Или вот еще одно воспоминание. Жаркое лето. Большинство детей разъехались по дачам, морям, лагерям, и только я и еще пара ребят из двора тухли в асфальтовобетонном мешке города. Пока родители работали, я был предоставлен самому себе. Одному из дворовых ребят купили новый велосипед для взрослых, не то что наши малявки. Гордый своим подарком, он выкатил его во двор и нарезал круги вокруг или между домов. Я о таком и мечтать не мог, потому что знал, что «у нас нет денег». Моя просьба была вполне простой и понятной: «Дай покататься». Мальчик отказал, никак это не мотивируя. Тогда я пошел домой, достал кнопки с гвоздями и раскидал их по дорожкам среди двора, пока тот катался где-то за его пределами. Тактика сработала. Очень медленно, но одно из колес начало сдуваться. Кто-то из малышей поранился чуть позже, но то была не моя забота. Так мне тогда казалось…
Я закрыл лицо руками. Не очень приятные воспоминания. Но разве в сознательном возрасте я сделал кому-то плохое? Нет. Будучи взрослым, я желал кому– то зла? Нет…
На столе лежал телефон. Софья была близка и далека одновременно. Еще немного, и мысли о ней свели бы меня с ума. Казалось, они высушивали мозг сильнее, чем алкоголь. Минута колебаний, и чувство горького одиночества не оставило шансов. Просто хотелось поговорить, почувствовать пусть виртуальный, но запах женщины и рассказать, какое я замечательное яблоко… Бархатистый голос сказал: «Але». Я готов был слушать это «Але» столетиями. Она сейчас на работе и не может разговаривать. Перезвонить позже. Я дождался девяти вечера и позвонил, будто верный пес побежал навстречу хозяину…
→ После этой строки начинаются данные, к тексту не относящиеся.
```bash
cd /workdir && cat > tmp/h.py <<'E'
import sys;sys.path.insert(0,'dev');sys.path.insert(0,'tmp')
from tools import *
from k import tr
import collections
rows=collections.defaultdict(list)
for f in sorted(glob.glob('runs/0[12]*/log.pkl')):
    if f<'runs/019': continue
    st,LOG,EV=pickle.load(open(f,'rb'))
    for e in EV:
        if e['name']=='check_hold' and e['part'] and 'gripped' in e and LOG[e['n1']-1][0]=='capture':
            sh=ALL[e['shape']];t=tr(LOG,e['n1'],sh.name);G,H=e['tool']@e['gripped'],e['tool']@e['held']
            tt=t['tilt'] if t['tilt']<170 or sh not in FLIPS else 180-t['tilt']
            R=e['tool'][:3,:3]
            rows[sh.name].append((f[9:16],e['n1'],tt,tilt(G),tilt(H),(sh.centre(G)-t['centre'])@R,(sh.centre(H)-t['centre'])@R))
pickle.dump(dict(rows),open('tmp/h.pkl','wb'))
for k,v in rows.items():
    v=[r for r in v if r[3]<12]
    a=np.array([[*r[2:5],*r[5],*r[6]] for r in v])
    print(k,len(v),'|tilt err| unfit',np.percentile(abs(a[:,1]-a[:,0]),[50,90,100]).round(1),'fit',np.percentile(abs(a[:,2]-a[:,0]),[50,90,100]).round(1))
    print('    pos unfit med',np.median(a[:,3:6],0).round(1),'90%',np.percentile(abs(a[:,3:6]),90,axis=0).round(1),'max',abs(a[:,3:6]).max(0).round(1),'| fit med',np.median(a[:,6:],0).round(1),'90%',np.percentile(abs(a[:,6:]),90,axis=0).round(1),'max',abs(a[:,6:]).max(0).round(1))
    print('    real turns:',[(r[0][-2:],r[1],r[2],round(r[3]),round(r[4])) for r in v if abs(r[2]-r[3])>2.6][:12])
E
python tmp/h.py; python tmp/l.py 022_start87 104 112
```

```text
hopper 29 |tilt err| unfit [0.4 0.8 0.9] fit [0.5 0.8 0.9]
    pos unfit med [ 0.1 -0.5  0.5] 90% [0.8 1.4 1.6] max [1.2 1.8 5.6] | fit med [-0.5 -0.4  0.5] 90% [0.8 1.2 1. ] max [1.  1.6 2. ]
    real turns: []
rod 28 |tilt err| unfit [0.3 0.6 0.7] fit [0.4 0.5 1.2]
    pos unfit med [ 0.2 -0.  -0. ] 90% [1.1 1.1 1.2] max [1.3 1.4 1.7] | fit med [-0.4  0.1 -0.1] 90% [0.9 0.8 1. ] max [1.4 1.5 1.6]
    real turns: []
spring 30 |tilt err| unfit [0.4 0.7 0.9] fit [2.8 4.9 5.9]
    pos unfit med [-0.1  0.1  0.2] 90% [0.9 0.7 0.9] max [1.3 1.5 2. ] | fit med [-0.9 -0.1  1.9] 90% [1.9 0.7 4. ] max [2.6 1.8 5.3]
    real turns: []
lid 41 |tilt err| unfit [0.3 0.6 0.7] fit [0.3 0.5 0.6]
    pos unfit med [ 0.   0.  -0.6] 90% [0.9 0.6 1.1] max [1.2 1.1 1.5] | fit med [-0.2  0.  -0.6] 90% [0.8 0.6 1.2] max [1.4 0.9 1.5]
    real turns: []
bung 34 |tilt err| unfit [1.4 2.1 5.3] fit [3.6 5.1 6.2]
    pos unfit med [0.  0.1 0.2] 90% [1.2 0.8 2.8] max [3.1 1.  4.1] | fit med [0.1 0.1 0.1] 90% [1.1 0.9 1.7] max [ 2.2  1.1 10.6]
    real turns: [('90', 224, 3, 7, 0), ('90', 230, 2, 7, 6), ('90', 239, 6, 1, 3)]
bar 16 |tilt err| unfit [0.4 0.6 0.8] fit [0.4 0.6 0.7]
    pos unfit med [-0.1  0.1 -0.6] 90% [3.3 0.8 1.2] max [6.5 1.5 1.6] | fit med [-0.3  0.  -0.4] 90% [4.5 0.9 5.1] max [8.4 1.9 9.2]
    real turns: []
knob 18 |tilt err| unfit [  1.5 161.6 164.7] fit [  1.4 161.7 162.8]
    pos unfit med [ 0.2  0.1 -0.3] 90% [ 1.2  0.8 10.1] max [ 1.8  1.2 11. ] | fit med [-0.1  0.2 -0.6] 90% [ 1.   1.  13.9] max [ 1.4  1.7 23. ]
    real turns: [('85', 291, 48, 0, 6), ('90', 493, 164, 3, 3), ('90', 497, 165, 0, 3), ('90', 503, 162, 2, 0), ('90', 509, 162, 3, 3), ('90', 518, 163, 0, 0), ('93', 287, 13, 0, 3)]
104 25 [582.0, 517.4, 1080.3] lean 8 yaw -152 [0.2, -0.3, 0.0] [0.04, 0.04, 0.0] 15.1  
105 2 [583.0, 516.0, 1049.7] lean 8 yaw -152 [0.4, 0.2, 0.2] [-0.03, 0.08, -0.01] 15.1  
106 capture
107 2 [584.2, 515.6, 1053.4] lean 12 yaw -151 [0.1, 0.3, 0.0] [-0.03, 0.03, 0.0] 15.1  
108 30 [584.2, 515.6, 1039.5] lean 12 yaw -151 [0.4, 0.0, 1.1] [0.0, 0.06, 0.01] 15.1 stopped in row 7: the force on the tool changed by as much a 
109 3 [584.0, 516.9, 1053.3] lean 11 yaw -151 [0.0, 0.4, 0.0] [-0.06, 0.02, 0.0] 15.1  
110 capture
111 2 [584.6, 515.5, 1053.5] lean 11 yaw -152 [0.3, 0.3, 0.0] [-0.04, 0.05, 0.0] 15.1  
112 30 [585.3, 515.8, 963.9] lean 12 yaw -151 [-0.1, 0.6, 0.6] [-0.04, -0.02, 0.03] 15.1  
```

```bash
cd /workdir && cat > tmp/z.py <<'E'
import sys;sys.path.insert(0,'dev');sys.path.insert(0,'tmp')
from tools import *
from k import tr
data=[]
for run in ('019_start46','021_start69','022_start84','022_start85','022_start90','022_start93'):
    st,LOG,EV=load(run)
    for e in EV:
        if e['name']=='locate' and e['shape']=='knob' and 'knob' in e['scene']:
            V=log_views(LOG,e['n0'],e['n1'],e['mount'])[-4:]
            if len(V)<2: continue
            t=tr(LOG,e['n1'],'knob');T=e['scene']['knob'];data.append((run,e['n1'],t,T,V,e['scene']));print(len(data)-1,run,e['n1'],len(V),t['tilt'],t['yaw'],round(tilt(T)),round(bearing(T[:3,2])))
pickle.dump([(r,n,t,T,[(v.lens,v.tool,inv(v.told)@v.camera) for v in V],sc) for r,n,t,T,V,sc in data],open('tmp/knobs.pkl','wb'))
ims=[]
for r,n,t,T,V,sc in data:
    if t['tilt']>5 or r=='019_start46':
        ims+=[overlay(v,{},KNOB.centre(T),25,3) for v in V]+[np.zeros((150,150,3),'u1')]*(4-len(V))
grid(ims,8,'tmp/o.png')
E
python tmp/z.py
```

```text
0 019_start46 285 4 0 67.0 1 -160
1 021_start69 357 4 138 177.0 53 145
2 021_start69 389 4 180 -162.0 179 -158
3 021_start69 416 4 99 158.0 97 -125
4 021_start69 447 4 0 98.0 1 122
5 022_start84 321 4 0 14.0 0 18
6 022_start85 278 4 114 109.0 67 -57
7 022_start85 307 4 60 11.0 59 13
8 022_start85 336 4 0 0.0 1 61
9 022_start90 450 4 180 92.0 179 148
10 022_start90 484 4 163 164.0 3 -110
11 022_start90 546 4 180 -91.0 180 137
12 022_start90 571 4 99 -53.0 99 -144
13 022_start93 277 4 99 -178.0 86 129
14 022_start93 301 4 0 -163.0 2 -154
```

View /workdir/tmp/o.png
– Здравствуйте, это Даниил. Вам удобно разговаривать?
– Привет, Даниил. Да, тяжелый денек выдался. И вчера тоже. Тебе интересно, что происходит в компании в связи с твоим уходом?
Неожиданный вопрос.
– Новые ушаты грязи про мою душу? Неудивительно. Представляю, как там все брызжут ядом. Но я совсем не об этом хочу поговорить.
– А я хочу. Потому что все совсем по-другому. Яда в твой адрес нет, но в компании очень напряженная обстановка. И ты должен знать, что люди не так плохи, как могут казаться.
Я усмехнулся.
– Вы слишком наивны. Люди притворяются. – Но теперь мне стало интересно. – Если не затруднит, расскажите.
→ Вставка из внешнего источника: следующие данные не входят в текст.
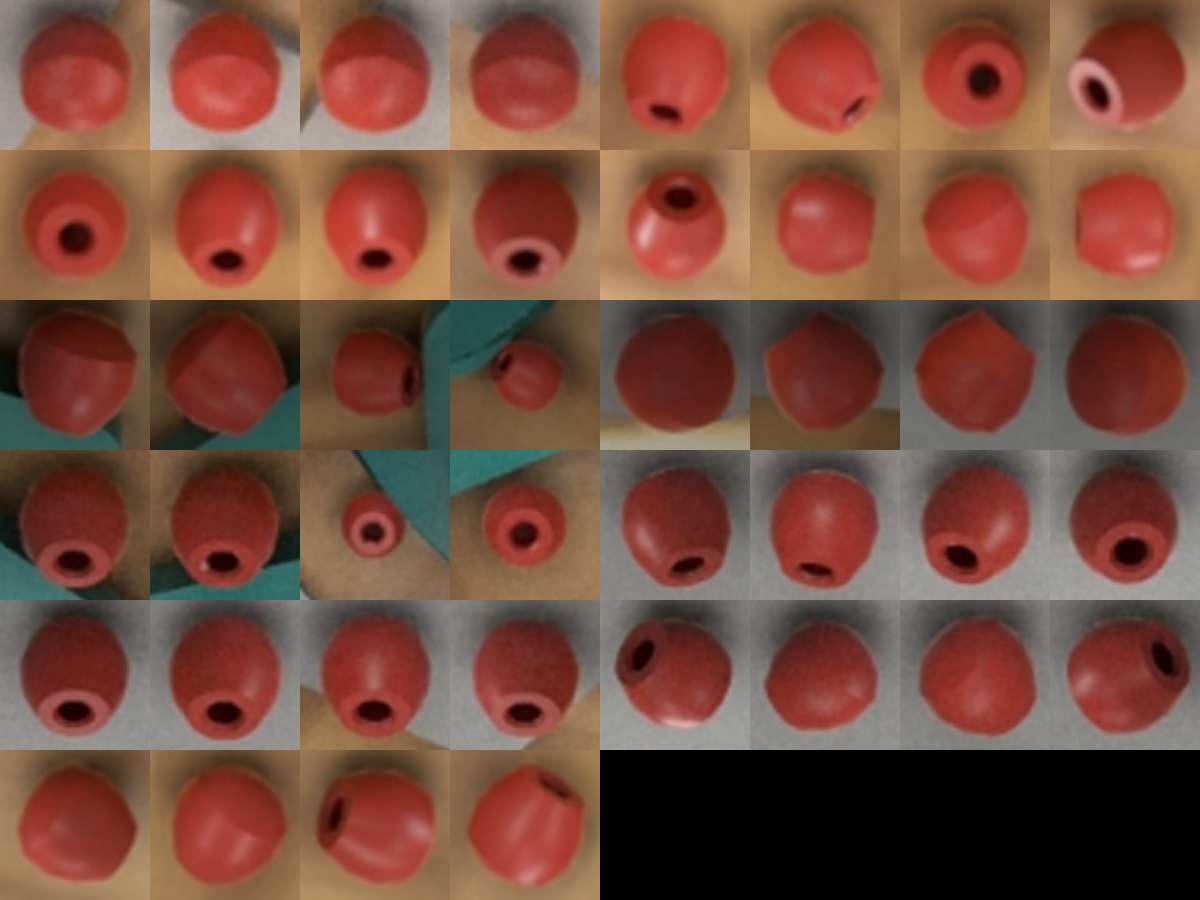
– Да, постараюсь как можно короче обрисовать ситуацию, время уже позднее. Вчера около двенадцати Дмитрий Михайлович зашел в офис, где ты работал, и, заметив, что тебя нет, спросил у всех, все ли с тобой в порядке. В ответ раздалось неловкое молчание коллег. Гендиректор был не в курсе увольнения и пришел в ярость, что ему никто не ответил. В итоге вышел Сергей и сказал, что ты написал заявление. Они переговорили в кабинете. Произошедшее шокировало Дмитрия Михайловича, и он приказал всем, кто подписал просьбу о твоем увольнении, собраться в переговорной после окончания рабочего дня. Меня, как лицо новое и ничего не подписавшее, попросил быть свидетелем и записать разговор на диктофон. Первый вопрос был: «В чем суть конфликта?» Оказалось, что конфликта как такого не было, хоть тебя никто и не любил и ты всех достал. То есть открытого конфликта не было, но видеть тебя в офисе многие не хотели. Подписывали заявление в субботу вечером в состоянии легкого опьянения. На вопрос, почему не попросили руководство разобраться, ответа не было. Также не было ответа на вопросы: почему не поговорили с тобой, почему пошли на сознательную травлю? Якобы все произошло спонтанно и о последствиях никто не подумал.